Semi-supervised Predictive Clustering Trees for (Hierarchical) Multi-label Classification

TL;DR

The paper addresses semi-supervised learning for structured outputs, focusing on multi-label and hierarchical multi-label classification. It proposes semi-supervised predictive clustering trees (SSL-PCTs) and ensembles (SSL-PCT-FR, SSL-RF, SSL-RF-FR) that incorporate unlabeled data via a weighted variance combining target and descriptive spaces, controlled by a tunable parameter $w$. Across 24 diverse datasets, SSL-PCTs often outperform their supervised counterparts, with interpretability retained through tree-based models, though training time increases; the optimal degree of supervision varies by dataset and is selected via internal CV. Overall, the work demonstrates that leveraging unlabeled data in the descriptive and target spaces can improve predictive performance for complex prediction tasks while preserving model interpretability, and it highlights practical guidelines for choosing the supervision level and feature weighting.

Abstract

Semi-supervised learning (SSL) is a common approach to learning predictive models using not only labeled examples, but also unlabeled examples.
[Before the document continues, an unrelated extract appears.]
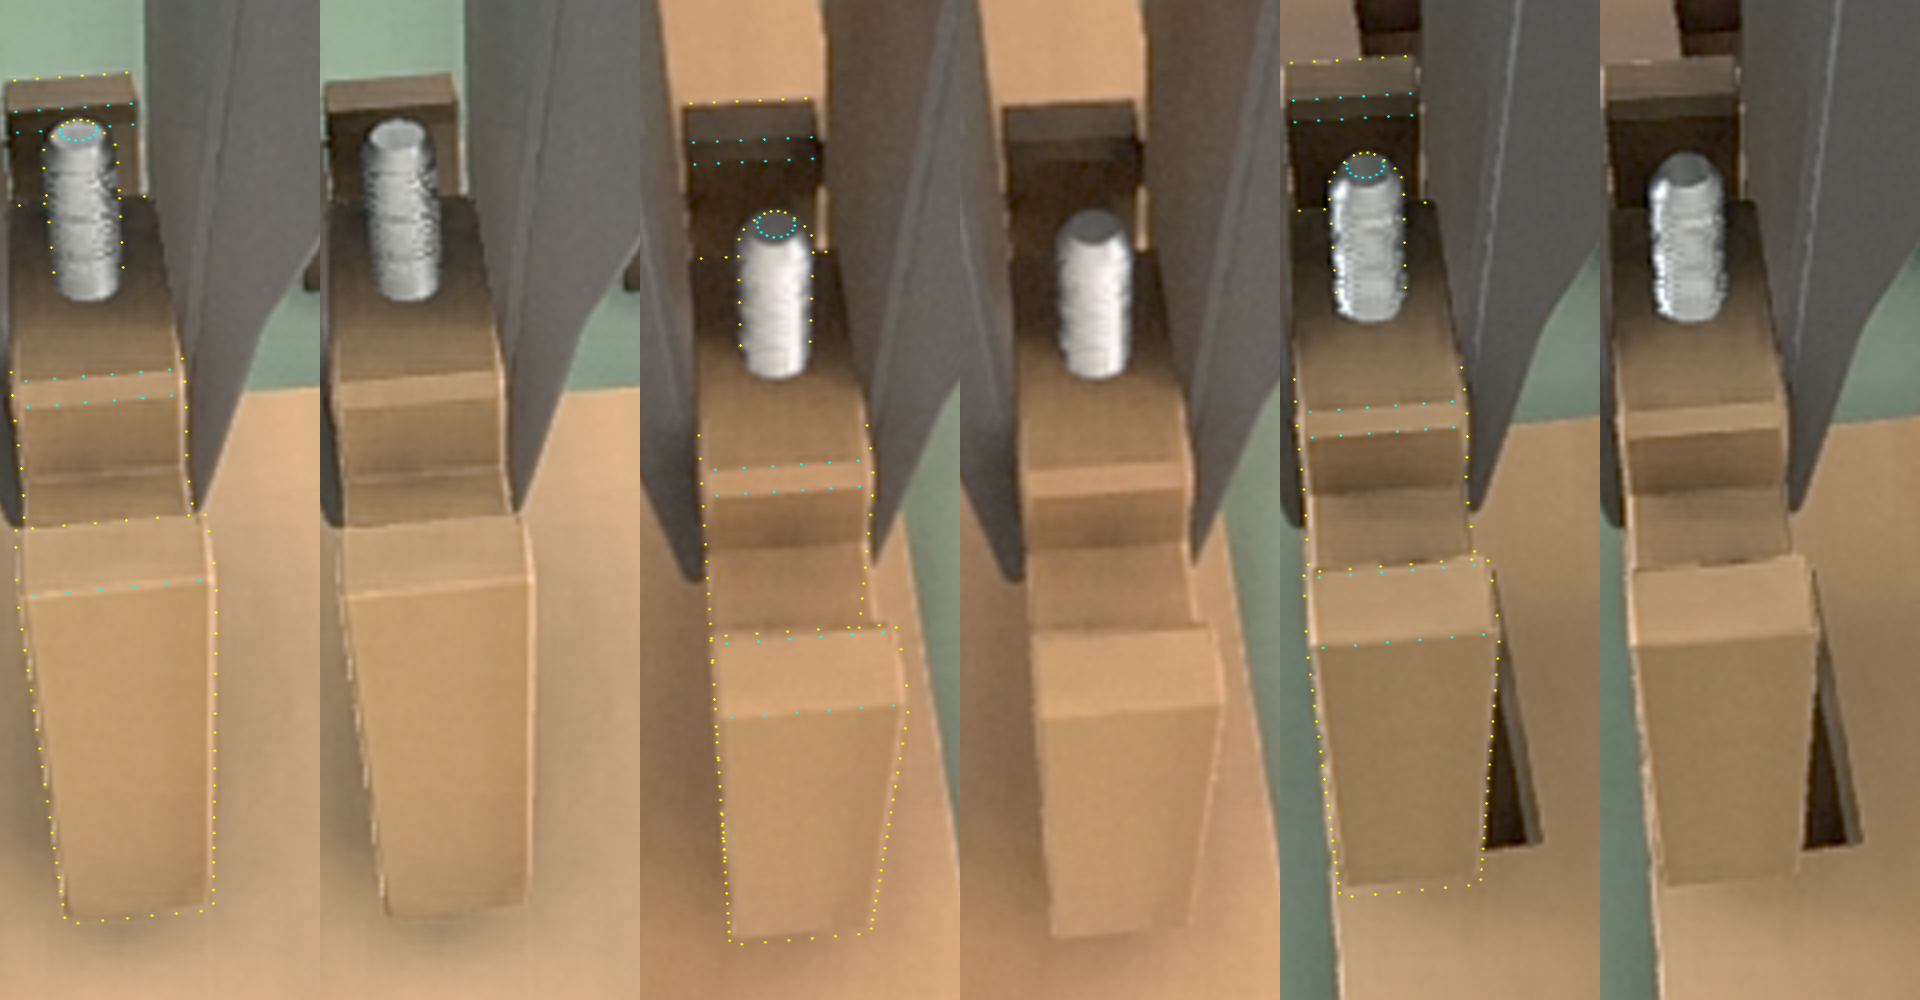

While SSL for the simple tasks of classification and regression has received a lot of attention from the research community, this is not properly investigated for complex prediction tasks with structurally dependent variables. This is the case of multi-label classification and hierarchical multi-label classification tasks, which may require additional information, possibly coming from the underlying distribution in the descriptive space provided by unlabeled examples, to better face the challenging task of predicting simultaneously multiple class labels. In this paper, we investigate this aspect and propose a (hierarchical) multi-label classification method based on semi-supervised learning of predictive clustering trees. We also extend the method towards ensemble learning and propose a method based on the random forest approach. Extensive experimental evaluation conducted on 23 datasets shows significant advantages of the proposed method and its extension with respect to their supervised counterparts. Moreover, the method preserves interpretability and reduces the time complexity of classical tree-based models.

Figures (7)

• Figure 1: Semi-supervised learning in multi-label classification. Filled circles represent labeled examples, while empty circles represent unlabeled examples. Letters represent class labels.
• Figure 2: Predictive performance of the supervised and semi-supervised methods on the multi-label classification datasets.
• Figure 3: Predictive performance of the supervised and semi-supervised methods on the hierarchical multi-label classification datasets.
• Figure 4: Influence of parameter $w$ on SSL-PCT (red line) and SSL-RF (orange line) methods. The results refer to 4 datasets with different types of structured outputs: Emotions (MLC), Genbase (MLC), Danish farms (HMLC), and ImCLEF07A (HMLC). The $w$ values selected by the internal cross-validation algorithm and used in the experiments are marked with colored dots.
• Figure 5: Supervised and semi-supervised predictive clustering trees obtained for the Emotions dataset with 100 labeled examples.